In 1917, the church purchased a block of land at the corner of North Quay and Tank Street for a church building designed by Thomas Wightman. The cornerstone of the First Church of Christ Scientist, Brisbane building was laid and stage one of the 300-seat building erected later that year.

Throughout the 1920s the Christian Science movement expanded, with new branches and bigger churches opening, especially in suburban Brisbane, Sydney and Melbourne, as well as new groups meeting outside capital cities.

By 1930 the First Church of Christ, Scientist, Brisbane had outgrown its North Quay building, so Centennial Hall at 104 Adelaide Street was purchased for £16,500 and converted to accommodate 1000 people for services, while the Sunday School was held in a nearby cafe.

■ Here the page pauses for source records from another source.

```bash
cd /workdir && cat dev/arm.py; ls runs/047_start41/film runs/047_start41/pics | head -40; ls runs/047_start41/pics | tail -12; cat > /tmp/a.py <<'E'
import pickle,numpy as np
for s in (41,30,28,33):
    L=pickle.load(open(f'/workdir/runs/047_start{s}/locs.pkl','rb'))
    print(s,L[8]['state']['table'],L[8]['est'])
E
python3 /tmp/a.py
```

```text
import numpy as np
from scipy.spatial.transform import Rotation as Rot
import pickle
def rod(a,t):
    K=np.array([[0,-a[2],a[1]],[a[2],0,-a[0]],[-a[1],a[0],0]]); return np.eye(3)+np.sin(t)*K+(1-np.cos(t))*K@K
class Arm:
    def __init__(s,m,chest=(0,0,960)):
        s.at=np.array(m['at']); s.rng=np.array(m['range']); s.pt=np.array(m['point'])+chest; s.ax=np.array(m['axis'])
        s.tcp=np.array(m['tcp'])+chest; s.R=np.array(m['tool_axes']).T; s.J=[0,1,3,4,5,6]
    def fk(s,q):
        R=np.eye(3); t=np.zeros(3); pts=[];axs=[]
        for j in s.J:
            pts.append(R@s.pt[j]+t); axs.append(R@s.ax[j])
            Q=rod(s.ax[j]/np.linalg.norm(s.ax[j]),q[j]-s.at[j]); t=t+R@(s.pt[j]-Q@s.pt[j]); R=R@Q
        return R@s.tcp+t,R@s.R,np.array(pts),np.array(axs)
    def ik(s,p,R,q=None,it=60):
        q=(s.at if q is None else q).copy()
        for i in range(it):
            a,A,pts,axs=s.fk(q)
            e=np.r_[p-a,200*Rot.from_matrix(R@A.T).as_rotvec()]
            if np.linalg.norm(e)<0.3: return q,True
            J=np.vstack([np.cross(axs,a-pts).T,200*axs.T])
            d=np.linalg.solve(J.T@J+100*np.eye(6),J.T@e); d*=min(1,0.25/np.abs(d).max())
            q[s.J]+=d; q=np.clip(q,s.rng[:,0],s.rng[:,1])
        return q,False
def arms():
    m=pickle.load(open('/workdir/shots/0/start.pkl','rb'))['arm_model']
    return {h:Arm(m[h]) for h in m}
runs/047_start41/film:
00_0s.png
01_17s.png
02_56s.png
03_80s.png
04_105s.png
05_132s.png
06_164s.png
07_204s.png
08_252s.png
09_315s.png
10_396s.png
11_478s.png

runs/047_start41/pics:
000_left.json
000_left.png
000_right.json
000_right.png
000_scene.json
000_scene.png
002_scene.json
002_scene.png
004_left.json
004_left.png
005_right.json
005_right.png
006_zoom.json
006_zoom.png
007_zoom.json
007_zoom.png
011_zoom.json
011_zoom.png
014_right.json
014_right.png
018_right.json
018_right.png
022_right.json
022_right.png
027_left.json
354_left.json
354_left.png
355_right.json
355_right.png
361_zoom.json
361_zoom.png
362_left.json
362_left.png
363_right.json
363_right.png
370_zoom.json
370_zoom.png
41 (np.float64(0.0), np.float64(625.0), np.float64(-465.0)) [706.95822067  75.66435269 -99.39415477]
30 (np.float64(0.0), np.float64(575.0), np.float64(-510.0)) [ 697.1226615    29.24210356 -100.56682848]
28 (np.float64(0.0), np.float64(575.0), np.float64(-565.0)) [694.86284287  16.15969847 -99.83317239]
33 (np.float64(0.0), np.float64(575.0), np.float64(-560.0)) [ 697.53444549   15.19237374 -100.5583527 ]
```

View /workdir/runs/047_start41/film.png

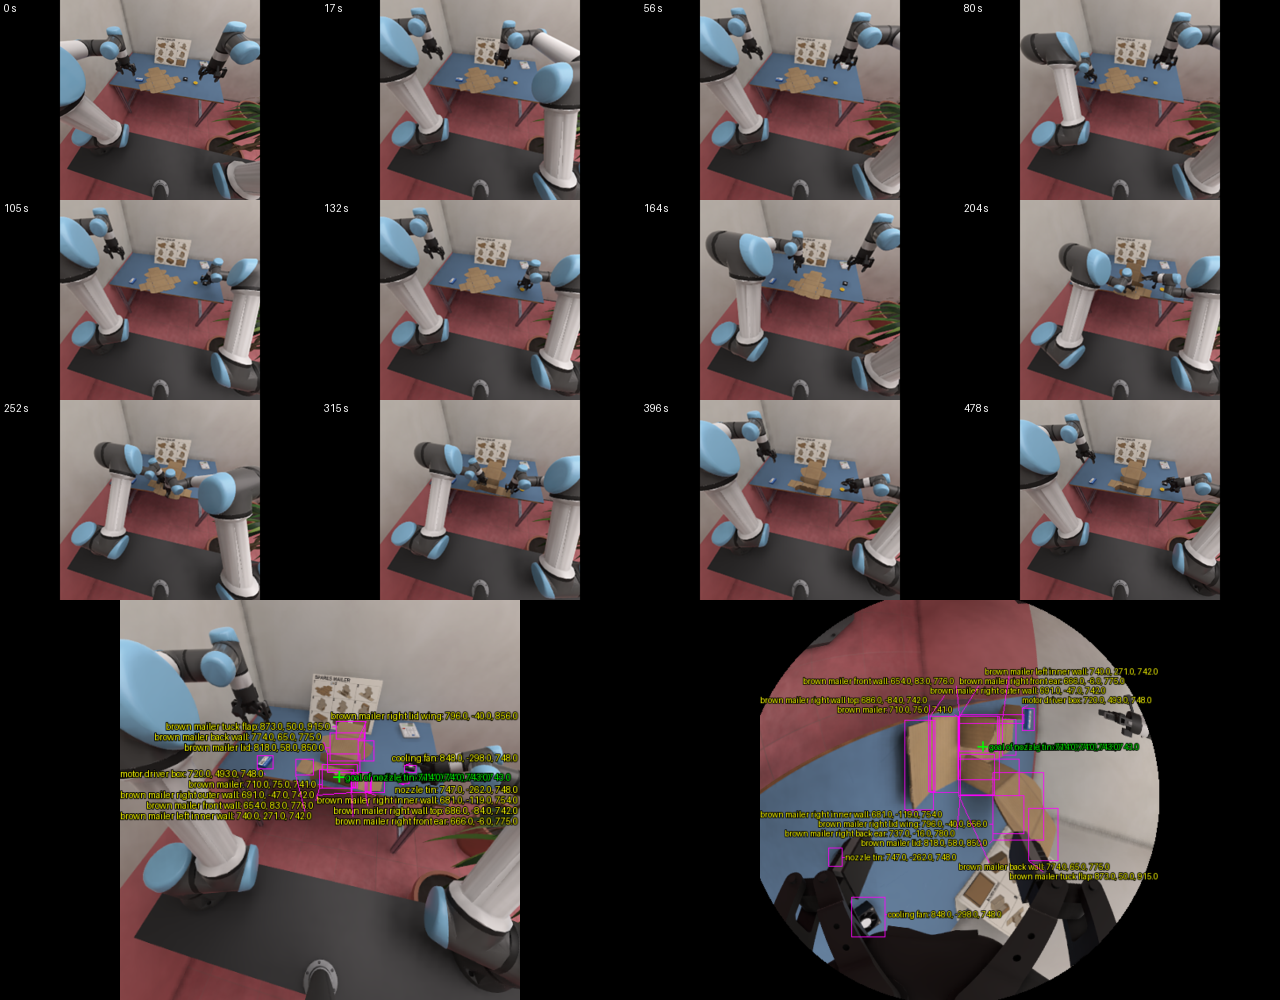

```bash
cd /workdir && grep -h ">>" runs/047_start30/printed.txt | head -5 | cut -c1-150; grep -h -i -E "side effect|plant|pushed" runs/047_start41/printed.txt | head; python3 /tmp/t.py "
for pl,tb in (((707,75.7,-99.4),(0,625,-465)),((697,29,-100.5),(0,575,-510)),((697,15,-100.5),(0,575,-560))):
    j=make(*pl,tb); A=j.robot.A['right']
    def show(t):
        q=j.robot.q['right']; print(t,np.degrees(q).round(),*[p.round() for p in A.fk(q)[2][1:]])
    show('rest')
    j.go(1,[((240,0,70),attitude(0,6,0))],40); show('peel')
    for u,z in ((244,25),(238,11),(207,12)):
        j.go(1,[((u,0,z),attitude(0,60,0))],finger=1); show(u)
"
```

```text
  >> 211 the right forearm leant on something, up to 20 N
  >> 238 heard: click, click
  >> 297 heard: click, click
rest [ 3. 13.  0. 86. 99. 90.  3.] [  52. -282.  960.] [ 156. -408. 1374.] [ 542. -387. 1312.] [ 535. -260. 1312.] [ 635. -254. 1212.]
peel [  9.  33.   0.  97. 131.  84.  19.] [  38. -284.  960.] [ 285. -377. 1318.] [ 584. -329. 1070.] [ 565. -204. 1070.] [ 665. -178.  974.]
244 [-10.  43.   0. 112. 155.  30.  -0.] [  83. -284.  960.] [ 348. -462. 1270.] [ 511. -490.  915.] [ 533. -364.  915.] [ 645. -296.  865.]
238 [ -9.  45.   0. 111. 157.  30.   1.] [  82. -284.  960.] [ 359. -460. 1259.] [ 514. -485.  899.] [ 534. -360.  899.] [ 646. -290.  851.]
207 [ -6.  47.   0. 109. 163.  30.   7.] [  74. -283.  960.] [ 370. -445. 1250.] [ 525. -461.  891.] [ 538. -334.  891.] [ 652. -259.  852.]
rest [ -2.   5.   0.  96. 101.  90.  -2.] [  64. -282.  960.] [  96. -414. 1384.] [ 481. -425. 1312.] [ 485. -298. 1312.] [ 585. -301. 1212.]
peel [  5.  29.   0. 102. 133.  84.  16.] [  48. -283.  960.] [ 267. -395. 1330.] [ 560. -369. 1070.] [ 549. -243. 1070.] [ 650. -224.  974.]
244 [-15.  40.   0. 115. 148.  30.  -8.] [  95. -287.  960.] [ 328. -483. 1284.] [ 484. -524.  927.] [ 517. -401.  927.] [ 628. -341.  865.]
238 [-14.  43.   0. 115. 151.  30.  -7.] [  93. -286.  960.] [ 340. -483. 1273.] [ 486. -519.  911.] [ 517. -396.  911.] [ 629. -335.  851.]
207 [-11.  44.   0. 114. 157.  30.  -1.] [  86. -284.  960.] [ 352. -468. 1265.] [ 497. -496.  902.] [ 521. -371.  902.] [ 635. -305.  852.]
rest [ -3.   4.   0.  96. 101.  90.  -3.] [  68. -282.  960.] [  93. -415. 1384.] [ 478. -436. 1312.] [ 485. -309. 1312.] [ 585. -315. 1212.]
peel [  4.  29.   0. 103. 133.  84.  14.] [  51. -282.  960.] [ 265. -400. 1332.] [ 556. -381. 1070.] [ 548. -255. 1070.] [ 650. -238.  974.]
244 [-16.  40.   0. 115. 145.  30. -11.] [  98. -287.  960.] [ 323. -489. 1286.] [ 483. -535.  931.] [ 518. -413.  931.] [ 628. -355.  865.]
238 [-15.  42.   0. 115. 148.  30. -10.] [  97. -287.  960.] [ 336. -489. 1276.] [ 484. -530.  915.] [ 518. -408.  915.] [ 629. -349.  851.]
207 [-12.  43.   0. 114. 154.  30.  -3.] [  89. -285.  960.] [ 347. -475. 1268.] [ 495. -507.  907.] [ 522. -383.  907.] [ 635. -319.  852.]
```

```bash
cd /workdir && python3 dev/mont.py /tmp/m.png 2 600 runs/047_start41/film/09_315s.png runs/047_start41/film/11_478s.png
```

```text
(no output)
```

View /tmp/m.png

Due to growth of the Christian Science movement in Brisbane, the Second Church of Christ, Scientist, Brisbane formed, centred on the suburb of Clayfield. It built a church building in 1938 at Vine Street, Clayfield. This modernist building was designed by Robert Percy Cummings to suit the triangular site and to meet the particular spatial needs of the congregation.

By the late 1930s the First Church of Christ, Scientist, Brisbane again needed a larger church for its purposes. It purchased two allotments on North Quay to the west of its earlier site in c. 1939 (the Grimes' house, which was part of Loretto Hostel) and in March 1939 (Crossen-an-Oder). By April 1939 the house on the Loretto site was sold at public auction for removal.

The planning and architectural expression of Christian Science church edifices has been the subject of considerable discourse since the Mother Church in Boston was completed in the mid-1890s. Autonomy in the choice of architectural design and the departure from long accepted church types was supported by the Christian Science movement from the outset. In its formative years, and in contrast to orthodox churches, the Church of Christ Scientist adopted a Neo-Classical expression. By the early 20th century, Christian Science churches were increasingly inventive and eclectic. Excellence in design and construction and the use of high quality materials were common to all. Increasingly the principles of Modernism were adopted to create distinctive places of worship where the architectural form developed from the planning and practical requirements of the Church.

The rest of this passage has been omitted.